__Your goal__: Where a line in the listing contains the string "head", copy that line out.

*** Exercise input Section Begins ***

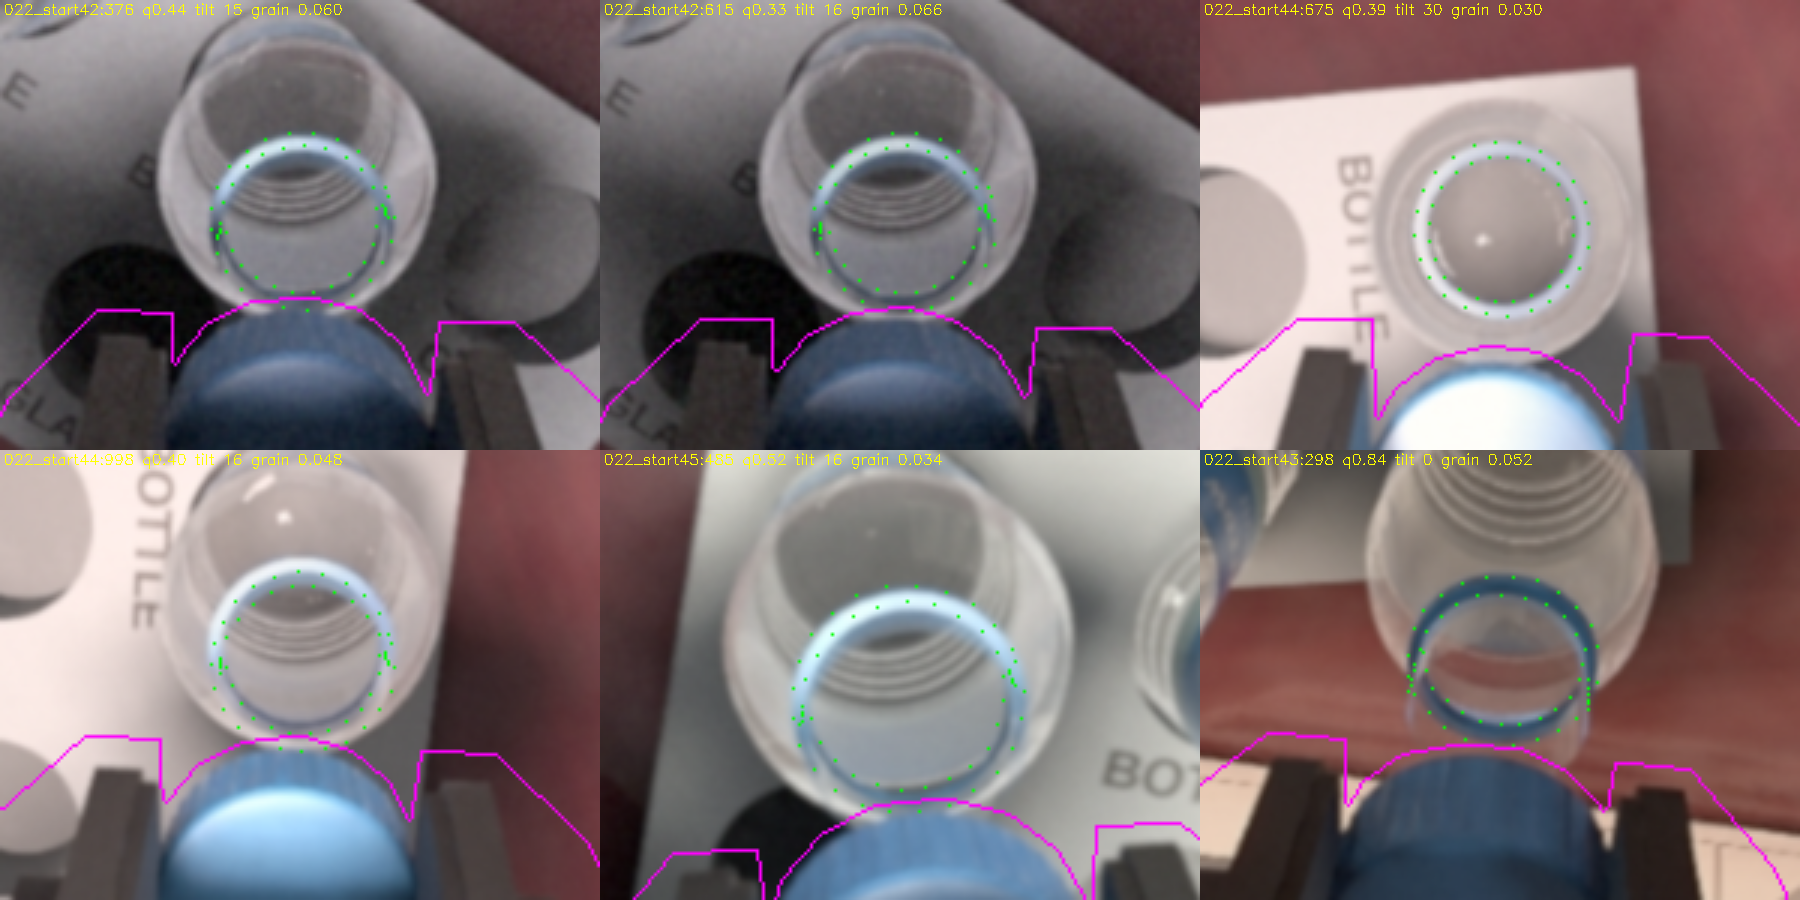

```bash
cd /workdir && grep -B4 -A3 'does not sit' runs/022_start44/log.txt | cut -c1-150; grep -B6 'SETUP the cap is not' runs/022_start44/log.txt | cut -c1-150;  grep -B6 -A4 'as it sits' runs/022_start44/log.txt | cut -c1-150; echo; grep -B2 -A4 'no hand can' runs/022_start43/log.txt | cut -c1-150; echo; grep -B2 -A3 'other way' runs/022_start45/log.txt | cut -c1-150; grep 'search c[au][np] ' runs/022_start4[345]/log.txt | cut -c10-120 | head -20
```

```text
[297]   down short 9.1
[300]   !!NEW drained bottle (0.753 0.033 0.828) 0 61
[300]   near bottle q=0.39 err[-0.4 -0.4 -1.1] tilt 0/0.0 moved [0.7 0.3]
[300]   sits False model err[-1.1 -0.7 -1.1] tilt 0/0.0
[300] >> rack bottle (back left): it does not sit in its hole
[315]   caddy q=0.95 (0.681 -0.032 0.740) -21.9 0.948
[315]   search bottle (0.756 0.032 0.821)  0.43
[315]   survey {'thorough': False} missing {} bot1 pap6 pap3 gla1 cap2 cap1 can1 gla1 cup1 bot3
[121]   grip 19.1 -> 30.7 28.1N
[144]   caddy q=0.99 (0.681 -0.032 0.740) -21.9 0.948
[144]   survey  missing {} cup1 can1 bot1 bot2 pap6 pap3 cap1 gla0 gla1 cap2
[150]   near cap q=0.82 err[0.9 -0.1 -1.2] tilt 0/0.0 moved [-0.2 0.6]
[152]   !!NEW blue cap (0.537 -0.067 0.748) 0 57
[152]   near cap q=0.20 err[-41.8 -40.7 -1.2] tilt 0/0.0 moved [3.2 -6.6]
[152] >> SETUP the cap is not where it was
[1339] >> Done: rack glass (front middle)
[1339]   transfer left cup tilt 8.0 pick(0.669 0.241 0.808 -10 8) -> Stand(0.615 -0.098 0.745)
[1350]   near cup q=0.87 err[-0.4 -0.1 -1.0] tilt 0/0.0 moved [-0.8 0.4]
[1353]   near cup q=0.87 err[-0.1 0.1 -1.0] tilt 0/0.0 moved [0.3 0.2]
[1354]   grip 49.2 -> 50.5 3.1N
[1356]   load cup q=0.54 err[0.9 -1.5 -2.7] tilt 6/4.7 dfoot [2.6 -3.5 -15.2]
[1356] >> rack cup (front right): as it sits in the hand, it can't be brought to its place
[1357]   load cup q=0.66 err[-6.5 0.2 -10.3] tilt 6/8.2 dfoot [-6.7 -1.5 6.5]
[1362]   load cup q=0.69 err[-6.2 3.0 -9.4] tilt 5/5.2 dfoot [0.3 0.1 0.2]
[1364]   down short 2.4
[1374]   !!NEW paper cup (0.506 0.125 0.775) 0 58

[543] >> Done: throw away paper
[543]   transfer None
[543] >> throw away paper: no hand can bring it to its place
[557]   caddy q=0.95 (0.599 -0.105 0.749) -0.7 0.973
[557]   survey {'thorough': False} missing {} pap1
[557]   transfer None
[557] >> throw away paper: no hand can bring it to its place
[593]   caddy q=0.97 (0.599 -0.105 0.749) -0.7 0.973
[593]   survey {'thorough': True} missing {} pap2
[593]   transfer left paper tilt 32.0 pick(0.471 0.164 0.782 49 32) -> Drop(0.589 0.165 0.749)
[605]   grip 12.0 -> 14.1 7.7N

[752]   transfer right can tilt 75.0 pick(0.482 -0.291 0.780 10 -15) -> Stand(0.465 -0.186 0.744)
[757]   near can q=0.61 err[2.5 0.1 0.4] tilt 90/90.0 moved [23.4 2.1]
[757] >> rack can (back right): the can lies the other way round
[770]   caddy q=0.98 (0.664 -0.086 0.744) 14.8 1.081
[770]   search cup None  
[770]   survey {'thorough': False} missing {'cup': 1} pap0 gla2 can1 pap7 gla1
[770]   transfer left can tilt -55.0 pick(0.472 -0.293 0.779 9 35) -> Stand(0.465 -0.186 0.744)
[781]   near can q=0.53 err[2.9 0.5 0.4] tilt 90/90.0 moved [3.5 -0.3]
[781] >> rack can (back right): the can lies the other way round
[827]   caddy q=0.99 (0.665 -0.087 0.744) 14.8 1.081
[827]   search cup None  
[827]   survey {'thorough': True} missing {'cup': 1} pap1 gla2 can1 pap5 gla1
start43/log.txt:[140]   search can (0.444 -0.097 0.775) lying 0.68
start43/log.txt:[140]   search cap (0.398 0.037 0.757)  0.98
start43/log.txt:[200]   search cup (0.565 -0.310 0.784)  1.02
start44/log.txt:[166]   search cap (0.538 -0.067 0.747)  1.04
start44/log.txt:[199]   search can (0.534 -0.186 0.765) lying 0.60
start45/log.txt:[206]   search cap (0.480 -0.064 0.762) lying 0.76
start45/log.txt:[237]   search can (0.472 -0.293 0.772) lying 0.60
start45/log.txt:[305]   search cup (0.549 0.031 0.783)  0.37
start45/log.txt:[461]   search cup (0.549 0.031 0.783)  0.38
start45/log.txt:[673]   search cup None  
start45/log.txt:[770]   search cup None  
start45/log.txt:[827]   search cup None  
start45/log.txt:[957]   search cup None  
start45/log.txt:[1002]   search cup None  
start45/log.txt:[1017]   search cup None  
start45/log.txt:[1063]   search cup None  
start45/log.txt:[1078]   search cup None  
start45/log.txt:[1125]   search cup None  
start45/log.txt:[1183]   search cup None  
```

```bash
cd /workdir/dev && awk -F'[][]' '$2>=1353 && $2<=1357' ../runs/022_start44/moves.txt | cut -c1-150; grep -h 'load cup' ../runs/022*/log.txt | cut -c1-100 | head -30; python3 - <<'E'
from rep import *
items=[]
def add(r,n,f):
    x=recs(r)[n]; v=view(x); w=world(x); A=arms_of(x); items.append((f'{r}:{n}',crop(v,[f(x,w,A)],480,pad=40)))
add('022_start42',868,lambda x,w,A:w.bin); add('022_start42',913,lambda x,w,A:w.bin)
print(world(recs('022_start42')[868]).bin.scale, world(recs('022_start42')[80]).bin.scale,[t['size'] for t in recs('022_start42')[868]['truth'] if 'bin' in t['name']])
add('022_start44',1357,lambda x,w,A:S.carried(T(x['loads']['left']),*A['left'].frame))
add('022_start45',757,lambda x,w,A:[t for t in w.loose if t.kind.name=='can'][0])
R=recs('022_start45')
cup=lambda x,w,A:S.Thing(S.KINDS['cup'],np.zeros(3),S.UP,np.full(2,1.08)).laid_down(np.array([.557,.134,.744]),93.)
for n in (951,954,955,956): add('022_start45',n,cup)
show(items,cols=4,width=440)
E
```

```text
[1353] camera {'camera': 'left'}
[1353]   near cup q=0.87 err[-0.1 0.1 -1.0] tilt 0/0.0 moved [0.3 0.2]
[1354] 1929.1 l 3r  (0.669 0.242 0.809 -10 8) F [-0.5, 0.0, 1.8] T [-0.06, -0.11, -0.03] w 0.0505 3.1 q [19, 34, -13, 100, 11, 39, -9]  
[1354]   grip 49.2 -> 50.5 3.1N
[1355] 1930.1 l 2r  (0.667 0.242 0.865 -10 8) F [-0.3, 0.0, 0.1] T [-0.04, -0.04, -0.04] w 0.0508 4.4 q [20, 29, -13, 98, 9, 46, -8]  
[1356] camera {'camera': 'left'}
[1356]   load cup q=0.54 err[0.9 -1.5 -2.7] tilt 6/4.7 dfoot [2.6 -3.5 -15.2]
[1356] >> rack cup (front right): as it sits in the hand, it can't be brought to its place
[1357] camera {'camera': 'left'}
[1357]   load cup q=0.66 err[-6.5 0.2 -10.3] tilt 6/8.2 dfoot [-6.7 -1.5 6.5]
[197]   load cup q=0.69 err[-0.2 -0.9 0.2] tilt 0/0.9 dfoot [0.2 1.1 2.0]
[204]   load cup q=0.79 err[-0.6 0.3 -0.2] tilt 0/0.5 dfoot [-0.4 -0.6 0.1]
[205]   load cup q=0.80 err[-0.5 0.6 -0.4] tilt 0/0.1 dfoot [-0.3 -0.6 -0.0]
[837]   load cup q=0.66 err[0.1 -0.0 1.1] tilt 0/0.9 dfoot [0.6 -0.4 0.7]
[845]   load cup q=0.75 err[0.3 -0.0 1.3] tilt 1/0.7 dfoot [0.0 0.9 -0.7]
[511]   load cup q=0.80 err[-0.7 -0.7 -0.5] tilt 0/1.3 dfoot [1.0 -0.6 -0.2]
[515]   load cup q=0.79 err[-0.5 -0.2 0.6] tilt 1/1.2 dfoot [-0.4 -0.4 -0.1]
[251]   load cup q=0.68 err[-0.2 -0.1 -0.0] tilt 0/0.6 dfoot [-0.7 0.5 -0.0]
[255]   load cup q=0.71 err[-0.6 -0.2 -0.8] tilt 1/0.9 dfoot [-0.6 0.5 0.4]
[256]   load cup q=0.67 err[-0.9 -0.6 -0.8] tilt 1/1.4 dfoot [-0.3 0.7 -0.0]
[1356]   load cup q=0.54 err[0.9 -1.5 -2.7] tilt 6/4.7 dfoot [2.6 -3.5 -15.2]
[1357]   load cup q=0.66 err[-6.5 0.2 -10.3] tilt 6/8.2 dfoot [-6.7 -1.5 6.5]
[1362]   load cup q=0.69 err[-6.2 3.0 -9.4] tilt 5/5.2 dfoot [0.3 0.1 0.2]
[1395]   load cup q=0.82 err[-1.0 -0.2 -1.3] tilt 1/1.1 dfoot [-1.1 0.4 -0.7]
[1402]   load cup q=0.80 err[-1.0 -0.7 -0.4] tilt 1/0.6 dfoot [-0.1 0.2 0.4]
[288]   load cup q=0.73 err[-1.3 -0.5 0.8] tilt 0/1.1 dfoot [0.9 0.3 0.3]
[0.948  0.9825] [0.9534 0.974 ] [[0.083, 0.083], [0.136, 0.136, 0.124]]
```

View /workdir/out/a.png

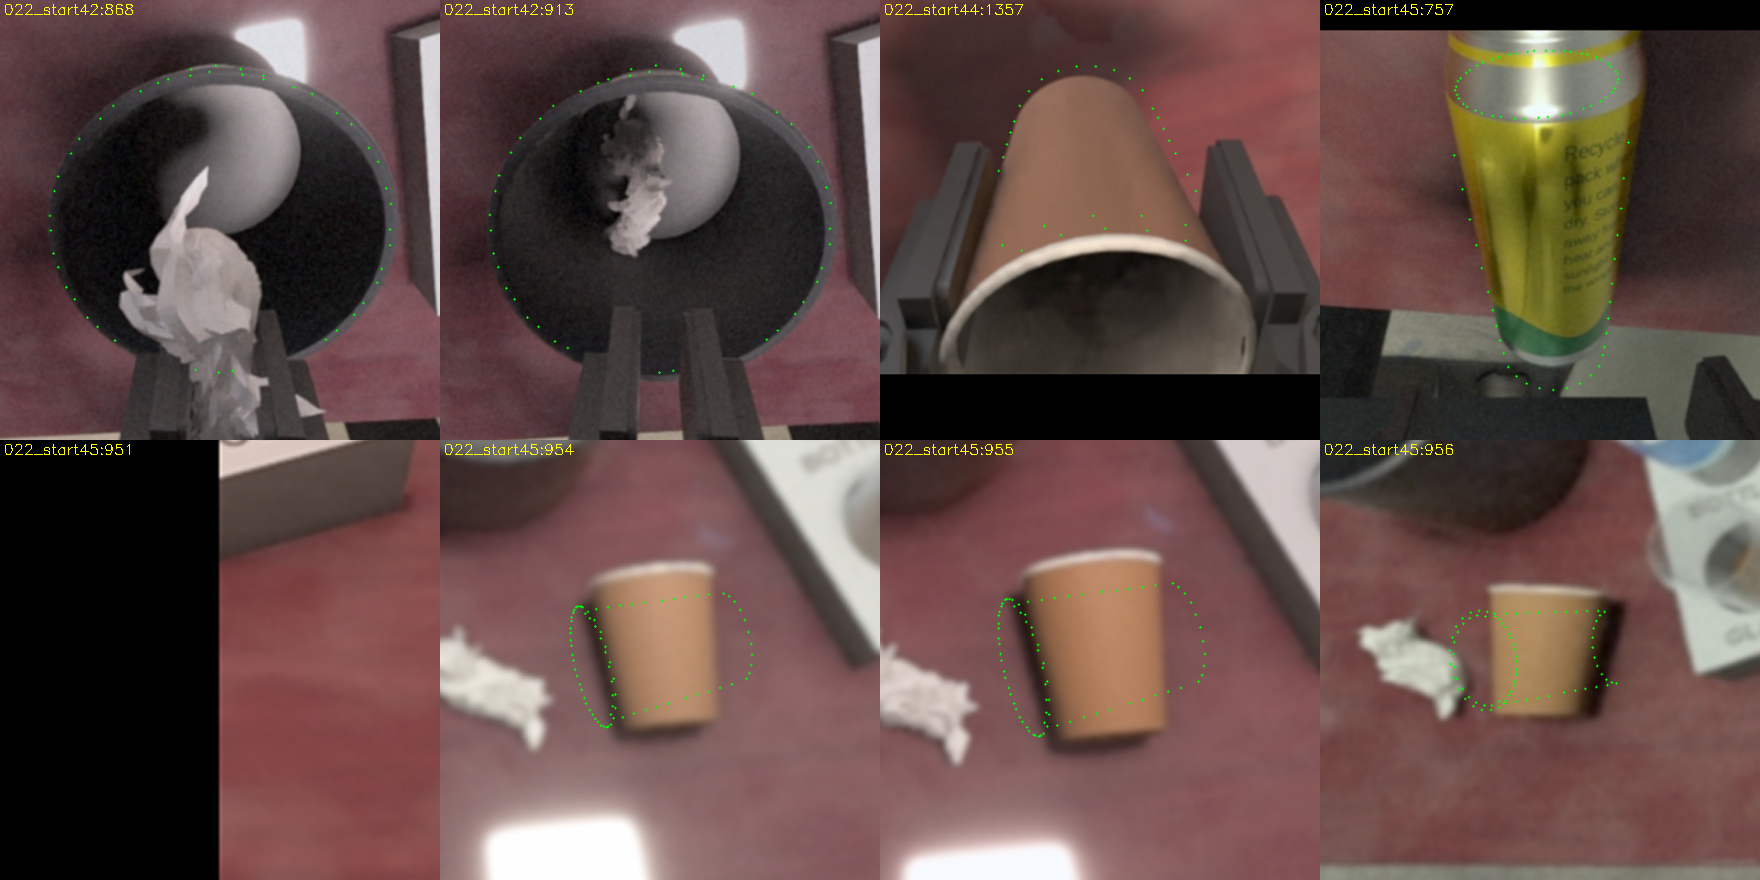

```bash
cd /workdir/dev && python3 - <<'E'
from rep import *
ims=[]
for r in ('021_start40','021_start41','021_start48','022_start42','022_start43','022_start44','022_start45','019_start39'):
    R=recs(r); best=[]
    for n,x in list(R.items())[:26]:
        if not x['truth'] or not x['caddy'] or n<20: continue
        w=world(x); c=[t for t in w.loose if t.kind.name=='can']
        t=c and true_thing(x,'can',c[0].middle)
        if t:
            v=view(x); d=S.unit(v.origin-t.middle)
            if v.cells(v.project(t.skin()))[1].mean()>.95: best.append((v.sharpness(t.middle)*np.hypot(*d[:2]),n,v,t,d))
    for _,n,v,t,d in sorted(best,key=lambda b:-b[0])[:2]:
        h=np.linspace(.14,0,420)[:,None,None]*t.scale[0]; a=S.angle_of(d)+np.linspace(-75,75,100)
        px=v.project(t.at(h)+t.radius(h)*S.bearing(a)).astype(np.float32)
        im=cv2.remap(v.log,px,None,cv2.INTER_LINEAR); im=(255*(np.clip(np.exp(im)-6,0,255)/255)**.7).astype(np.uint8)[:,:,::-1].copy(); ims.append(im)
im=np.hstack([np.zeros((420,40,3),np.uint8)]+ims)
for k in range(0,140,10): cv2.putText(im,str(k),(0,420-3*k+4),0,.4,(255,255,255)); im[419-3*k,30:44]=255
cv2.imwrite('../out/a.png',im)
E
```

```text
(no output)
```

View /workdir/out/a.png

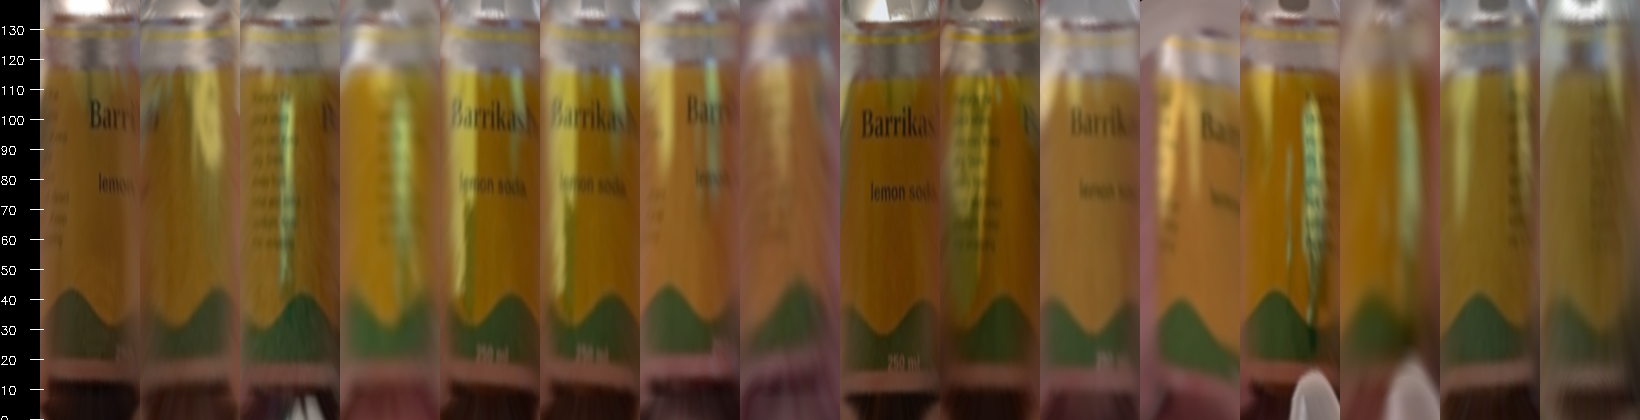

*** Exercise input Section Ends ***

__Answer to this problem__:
cd /workdir && grep -B4 -A3 'does not sit' runs/022_start44/log.txt | cut -c1-150; grep -B6 'SETUP the cap is not' runs/022_start44/log.txt | cut -c1-150;  grep -B6 -A4 'as it sits' runs/022_start44/log.txt | cut -c1-150; echo; grep -B2 -A4 'no hand can' runs/022_start43/log.txt | cut -c1-150; echo; grep -B2 -A3 'other way' runs/022_start45/log.txt | cut -c1-150; grep 'search c[au][np] ' runs/022_start4[345]/log.txt | cut -c10-120 | head -20
cd /workdir/dev && awk -F'[][]' '$2>=1353 && $2<=1357' ../runs/022_start44/moves.txt | cut -c1-150; grep -h 'load cup' ../runs/022*/log.txt | cut -c1-100 | head -30; python3 - <<'E'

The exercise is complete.